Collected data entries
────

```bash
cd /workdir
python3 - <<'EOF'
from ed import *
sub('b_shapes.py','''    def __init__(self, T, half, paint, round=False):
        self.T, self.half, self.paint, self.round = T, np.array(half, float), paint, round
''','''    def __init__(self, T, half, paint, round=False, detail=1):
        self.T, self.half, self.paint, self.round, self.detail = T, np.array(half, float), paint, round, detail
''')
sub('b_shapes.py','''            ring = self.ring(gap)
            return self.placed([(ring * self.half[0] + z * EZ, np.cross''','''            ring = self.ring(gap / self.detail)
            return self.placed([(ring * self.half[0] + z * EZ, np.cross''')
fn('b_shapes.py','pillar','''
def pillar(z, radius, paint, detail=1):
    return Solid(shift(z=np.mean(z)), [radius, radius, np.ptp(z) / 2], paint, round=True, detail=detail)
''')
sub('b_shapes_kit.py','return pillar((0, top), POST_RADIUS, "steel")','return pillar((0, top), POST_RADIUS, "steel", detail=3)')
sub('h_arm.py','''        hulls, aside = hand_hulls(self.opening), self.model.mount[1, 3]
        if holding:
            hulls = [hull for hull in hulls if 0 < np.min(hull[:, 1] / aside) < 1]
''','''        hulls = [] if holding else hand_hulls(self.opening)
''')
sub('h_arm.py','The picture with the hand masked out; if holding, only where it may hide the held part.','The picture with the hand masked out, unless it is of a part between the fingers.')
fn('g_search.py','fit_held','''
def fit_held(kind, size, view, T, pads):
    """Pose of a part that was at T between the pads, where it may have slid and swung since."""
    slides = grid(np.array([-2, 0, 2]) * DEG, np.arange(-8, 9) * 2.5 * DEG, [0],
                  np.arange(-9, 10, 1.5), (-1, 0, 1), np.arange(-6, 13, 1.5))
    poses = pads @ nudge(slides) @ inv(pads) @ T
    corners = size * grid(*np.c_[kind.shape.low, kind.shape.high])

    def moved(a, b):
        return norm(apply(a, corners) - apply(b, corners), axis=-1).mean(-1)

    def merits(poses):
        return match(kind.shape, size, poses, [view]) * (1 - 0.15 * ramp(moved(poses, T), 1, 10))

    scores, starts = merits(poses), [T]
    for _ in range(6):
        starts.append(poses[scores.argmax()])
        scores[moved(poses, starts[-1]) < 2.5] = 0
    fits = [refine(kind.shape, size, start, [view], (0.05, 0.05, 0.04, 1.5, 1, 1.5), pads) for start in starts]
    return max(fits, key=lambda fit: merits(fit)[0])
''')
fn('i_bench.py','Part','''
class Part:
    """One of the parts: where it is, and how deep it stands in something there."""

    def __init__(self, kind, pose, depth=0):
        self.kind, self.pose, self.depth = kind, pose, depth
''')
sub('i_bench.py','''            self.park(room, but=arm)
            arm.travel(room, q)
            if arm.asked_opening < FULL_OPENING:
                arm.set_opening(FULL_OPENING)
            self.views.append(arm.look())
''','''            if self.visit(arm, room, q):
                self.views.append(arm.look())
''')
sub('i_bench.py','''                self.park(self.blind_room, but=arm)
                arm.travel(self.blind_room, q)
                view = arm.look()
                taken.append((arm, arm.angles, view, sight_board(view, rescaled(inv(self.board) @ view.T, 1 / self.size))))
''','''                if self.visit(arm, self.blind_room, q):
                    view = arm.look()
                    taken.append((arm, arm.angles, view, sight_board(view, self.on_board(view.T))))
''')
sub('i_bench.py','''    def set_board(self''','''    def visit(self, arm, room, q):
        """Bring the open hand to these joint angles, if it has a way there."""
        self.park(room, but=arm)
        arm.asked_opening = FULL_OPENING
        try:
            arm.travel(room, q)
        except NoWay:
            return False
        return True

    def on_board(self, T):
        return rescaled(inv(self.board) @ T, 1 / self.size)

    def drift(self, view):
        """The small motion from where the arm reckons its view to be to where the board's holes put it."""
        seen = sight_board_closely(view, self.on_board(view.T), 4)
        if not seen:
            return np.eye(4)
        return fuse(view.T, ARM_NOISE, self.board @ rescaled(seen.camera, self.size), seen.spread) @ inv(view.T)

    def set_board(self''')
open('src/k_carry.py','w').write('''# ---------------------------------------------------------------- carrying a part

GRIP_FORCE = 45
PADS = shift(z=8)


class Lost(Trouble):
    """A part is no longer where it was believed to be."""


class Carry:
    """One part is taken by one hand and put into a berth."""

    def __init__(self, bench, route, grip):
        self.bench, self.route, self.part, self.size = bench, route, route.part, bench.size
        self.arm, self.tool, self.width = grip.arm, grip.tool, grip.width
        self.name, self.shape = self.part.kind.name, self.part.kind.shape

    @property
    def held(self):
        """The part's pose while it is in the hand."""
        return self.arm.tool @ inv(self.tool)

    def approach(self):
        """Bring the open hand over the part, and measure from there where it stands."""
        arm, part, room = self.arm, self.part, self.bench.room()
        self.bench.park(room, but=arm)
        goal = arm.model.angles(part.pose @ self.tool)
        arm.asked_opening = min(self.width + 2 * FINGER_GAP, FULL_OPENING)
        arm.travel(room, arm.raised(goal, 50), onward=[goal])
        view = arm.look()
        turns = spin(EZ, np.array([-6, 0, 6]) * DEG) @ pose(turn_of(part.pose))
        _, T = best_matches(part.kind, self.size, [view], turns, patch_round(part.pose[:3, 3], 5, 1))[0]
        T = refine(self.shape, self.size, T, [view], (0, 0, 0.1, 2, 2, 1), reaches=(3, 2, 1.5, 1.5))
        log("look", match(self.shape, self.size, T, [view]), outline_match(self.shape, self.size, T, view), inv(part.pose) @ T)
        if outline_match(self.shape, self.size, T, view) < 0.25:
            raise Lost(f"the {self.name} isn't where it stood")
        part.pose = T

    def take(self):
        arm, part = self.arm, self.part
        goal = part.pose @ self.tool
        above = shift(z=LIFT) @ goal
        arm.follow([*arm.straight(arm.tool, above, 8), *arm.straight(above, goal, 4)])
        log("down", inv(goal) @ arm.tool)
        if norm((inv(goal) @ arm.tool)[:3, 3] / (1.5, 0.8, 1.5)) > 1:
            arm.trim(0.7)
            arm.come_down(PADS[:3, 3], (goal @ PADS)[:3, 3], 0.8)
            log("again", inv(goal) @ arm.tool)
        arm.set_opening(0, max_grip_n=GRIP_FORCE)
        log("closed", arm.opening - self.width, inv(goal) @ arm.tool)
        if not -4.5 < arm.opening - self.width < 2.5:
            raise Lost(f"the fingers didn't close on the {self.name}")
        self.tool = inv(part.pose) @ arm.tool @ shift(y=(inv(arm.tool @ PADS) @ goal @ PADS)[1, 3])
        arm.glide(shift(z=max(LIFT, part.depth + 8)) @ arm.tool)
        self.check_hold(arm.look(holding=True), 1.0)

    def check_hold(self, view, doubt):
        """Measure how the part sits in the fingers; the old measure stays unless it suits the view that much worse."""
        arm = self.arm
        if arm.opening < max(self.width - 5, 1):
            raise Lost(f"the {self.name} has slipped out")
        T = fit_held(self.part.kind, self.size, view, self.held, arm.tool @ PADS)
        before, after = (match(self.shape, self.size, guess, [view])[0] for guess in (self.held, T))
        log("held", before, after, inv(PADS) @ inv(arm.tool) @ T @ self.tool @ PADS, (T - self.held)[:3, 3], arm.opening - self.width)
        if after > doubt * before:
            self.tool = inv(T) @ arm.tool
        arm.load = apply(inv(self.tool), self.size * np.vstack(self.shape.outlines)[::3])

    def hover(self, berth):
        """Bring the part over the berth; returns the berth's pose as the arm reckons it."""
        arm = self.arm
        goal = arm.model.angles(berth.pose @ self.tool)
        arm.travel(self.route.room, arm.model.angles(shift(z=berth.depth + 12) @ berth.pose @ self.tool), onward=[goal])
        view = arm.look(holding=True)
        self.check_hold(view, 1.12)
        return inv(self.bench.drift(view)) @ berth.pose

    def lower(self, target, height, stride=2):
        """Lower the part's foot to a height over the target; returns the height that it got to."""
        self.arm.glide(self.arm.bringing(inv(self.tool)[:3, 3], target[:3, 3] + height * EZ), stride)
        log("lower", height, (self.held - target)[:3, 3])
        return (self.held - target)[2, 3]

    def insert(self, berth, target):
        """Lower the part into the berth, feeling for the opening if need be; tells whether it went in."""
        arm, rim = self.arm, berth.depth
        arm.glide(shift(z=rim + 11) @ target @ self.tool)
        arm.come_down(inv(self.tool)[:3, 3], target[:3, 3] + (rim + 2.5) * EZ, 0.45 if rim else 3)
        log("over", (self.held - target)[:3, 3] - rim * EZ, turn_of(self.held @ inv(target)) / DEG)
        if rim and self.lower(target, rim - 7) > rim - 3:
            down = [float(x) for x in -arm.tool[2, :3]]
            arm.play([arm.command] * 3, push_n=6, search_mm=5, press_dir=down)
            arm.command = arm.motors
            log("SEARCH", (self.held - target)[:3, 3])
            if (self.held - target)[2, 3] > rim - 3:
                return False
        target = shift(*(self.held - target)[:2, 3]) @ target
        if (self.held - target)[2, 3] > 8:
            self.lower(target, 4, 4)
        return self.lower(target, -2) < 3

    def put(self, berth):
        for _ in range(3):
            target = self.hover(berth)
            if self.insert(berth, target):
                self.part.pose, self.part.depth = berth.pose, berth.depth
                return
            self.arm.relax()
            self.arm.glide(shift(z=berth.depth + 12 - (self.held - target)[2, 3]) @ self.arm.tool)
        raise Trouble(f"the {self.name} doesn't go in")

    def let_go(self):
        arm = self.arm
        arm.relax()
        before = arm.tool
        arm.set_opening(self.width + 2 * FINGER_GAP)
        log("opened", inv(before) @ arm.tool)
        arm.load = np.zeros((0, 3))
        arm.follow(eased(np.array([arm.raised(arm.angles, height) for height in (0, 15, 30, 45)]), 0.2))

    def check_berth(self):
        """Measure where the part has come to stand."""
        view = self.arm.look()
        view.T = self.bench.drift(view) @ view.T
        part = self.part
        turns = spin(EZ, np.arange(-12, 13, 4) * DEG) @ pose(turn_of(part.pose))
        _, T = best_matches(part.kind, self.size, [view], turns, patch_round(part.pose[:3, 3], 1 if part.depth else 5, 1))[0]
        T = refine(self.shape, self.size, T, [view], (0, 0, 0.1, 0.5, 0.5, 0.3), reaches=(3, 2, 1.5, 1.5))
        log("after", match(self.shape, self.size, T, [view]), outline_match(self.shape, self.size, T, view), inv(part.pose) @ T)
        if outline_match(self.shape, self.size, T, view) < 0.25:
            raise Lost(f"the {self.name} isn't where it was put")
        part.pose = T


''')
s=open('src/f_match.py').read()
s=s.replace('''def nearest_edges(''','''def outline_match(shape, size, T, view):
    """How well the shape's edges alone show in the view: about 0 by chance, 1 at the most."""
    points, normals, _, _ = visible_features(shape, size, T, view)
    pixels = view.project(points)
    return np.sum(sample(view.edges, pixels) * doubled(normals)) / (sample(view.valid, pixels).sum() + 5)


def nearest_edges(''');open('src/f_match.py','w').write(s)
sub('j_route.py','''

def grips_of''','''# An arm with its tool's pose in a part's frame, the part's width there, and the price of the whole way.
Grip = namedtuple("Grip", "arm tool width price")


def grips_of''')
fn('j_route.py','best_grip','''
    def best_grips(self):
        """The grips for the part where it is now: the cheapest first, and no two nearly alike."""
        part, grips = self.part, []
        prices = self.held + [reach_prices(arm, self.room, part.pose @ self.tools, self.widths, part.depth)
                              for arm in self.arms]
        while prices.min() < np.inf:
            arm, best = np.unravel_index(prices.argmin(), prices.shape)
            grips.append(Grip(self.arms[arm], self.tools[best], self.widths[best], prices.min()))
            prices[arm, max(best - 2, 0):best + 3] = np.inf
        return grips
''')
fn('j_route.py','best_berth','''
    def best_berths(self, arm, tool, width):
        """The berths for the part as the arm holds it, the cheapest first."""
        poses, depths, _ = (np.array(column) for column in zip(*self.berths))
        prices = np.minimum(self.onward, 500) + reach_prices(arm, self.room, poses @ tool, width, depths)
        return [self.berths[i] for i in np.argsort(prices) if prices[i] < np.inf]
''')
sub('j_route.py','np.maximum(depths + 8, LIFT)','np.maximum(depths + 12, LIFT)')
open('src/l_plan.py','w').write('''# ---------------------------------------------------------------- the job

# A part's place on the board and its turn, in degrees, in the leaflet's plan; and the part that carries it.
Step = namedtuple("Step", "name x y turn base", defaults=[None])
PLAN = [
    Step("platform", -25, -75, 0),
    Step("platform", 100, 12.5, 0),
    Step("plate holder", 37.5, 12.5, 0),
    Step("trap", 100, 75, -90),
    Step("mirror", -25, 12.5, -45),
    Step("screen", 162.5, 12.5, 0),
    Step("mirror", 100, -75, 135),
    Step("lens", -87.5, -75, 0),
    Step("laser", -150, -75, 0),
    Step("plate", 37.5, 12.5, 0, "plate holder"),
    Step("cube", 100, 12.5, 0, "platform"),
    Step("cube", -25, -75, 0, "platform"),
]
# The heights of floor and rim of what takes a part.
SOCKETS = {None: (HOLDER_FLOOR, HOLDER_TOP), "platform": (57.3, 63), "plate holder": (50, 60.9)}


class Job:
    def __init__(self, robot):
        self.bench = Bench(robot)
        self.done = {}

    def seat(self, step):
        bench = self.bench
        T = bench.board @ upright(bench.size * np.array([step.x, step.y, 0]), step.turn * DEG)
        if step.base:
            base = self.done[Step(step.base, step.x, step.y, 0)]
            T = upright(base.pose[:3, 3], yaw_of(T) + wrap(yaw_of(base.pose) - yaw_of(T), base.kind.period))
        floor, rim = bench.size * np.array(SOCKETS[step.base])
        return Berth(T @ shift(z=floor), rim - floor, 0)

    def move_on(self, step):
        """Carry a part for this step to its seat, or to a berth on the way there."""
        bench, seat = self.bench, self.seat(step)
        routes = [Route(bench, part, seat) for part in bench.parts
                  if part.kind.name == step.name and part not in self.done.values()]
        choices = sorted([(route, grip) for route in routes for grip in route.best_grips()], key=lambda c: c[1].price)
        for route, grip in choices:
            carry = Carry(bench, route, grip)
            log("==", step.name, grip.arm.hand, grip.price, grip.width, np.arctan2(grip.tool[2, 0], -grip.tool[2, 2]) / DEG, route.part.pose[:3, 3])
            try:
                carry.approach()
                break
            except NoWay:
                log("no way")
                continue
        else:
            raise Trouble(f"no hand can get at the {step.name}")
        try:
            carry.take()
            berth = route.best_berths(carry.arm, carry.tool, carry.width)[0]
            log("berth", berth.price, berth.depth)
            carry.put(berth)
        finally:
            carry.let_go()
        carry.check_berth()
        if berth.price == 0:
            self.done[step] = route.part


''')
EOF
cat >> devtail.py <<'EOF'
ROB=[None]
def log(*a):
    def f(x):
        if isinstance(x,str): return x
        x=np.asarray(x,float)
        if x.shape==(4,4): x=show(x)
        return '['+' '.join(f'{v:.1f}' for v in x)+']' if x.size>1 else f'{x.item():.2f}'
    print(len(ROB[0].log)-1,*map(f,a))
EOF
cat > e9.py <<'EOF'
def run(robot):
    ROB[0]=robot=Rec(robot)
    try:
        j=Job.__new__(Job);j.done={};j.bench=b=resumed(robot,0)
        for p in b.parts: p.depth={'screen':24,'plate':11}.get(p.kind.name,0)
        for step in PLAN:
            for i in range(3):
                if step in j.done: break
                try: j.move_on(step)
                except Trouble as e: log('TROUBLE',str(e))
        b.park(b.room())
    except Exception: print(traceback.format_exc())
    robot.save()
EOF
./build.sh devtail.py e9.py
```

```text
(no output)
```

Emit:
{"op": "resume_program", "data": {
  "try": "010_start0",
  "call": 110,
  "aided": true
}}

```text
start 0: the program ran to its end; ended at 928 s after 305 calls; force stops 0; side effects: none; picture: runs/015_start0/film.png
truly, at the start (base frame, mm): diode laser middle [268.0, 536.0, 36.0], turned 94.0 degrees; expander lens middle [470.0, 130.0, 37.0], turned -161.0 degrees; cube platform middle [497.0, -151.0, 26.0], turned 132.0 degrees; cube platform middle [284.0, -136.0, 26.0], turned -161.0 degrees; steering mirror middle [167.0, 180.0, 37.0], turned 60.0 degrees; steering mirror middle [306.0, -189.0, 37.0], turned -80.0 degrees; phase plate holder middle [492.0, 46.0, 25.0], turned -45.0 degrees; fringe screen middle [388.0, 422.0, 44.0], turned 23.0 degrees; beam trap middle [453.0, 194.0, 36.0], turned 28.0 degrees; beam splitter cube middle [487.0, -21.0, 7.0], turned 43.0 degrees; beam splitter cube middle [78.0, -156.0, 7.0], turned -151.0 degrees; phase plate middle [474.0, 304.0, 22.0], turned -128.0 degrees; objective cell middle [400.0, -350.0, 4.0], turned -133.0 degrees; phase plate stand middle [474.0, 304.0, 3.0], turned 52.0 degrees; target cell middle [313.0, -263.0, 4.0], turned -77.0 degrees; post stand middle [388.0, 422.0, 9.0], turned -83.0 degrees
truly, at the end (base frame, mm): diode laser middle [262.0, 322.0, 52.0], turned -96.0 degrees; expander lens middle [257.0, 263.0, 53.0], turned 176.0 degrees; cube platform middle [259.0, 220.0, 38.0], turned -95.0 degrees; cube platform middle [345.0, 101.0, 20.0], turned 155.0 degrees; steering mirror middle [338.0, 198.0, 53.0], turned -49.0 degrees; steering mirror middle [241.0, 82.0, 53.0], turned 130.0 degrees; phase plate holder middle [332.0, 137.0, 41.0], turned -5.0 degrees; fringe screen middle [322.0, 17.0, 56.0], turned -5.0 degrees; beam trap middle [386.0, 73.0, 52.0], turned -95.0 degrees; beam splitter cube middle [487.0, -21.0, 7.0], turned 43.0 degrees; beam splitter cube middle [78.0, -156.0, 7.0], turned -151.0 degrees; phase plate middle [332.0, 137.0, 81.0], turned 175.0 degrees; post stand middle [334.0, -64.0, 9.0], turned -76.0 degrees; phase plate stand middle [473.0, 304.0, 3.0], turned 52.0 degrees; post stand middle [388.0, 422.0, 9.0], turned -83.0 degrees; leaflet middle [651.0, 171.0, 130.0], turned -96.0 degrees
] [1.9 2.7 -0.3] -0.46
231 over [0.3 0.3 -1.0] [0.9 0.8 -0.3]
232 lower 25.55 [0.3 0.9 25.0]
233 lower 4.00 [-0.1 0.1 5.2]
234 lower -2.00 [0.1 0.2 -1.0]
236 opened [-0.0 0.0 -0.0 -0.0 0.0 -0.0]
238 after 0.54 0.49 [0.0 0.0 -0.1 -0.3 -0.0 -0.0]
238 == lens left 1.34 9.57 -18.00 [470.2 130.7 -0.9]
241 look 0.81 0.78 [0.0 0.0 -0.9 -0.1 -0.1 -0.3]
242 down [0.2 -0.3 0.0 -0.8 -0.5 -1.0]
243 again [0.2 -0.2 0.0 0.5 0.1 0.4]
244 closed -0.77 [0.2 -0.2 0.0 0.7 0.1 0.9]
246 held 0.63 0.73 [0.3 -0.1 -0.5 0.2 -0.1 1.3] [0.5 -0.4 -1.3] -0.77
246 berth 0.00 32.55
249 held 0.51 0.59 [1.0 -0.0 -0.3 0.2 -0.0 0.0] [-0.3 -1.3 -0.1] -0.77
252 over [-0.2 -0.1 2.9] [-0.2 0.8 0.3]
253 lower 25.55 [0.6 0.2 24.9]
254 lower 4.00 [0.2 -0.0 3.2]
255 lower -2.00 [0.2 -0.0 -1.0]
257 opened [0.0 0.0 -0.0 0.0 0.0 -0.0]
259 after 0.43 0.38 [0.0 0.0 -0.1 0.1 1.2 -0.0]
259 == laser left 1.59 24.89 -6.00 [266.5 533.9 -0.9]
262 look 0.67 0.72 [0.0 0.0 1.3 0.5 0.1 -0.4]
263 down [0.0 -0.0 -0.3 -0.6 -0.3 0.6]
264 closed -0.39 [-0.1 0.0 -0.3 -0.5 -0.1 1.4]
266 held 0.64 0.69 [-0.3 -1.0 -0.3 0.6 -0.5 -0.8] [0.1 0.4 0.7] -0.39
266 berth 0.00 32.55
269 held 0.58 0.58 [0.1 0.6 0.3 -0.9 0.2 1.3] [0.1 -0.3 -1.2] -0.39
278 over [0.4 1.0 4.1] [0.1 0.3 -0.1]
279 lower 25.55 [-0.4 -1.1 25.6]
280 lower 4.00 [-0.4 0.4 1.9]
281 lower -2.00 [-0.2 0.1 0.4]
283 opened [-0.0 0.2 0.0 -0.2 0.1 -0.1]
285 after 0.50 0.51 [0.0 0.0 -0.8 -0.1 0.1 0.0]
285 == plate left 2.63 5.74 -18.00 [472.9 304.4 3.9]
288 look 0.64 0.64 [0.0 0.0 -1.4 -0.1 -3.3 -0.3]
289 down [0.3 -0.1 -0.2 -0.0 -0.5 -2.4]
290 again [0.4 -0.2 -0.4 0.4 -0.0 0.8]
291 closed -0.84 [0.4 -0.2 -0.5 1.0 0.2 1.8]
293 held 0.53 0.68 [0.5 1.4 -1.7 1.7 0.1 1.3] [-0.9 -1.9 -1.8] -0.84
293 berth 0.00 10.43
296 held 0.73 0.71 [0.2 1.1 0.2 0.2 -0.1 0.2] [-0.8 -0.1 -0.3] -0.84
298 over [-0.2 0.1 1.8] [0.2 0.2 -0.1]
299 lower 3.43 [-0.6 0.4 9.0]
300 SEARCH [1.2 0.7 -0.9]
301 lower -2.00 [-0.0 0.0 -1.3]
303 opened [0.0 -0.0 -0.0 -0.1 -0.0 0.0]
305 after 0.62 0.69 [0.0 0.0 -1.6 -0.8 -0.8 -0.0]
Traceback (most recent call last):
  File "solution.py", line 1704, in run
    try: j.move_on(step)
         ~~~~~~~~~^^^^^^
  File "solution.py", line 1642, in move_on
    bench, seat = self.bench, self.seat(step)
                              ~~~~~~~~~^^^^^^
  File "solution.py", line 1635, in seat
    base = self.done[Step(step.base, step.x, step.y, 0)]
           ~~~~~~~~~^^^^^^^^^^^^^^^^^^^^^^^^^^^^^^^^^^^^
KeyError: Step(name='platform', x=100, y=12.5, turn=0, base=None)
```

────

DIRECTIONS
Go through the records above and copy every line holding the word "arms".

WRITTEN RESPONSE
                              for arm in self.arms]
            grips.append(Grip(self.arms[arm], self.tools[best], self.widths[best], prices.min()))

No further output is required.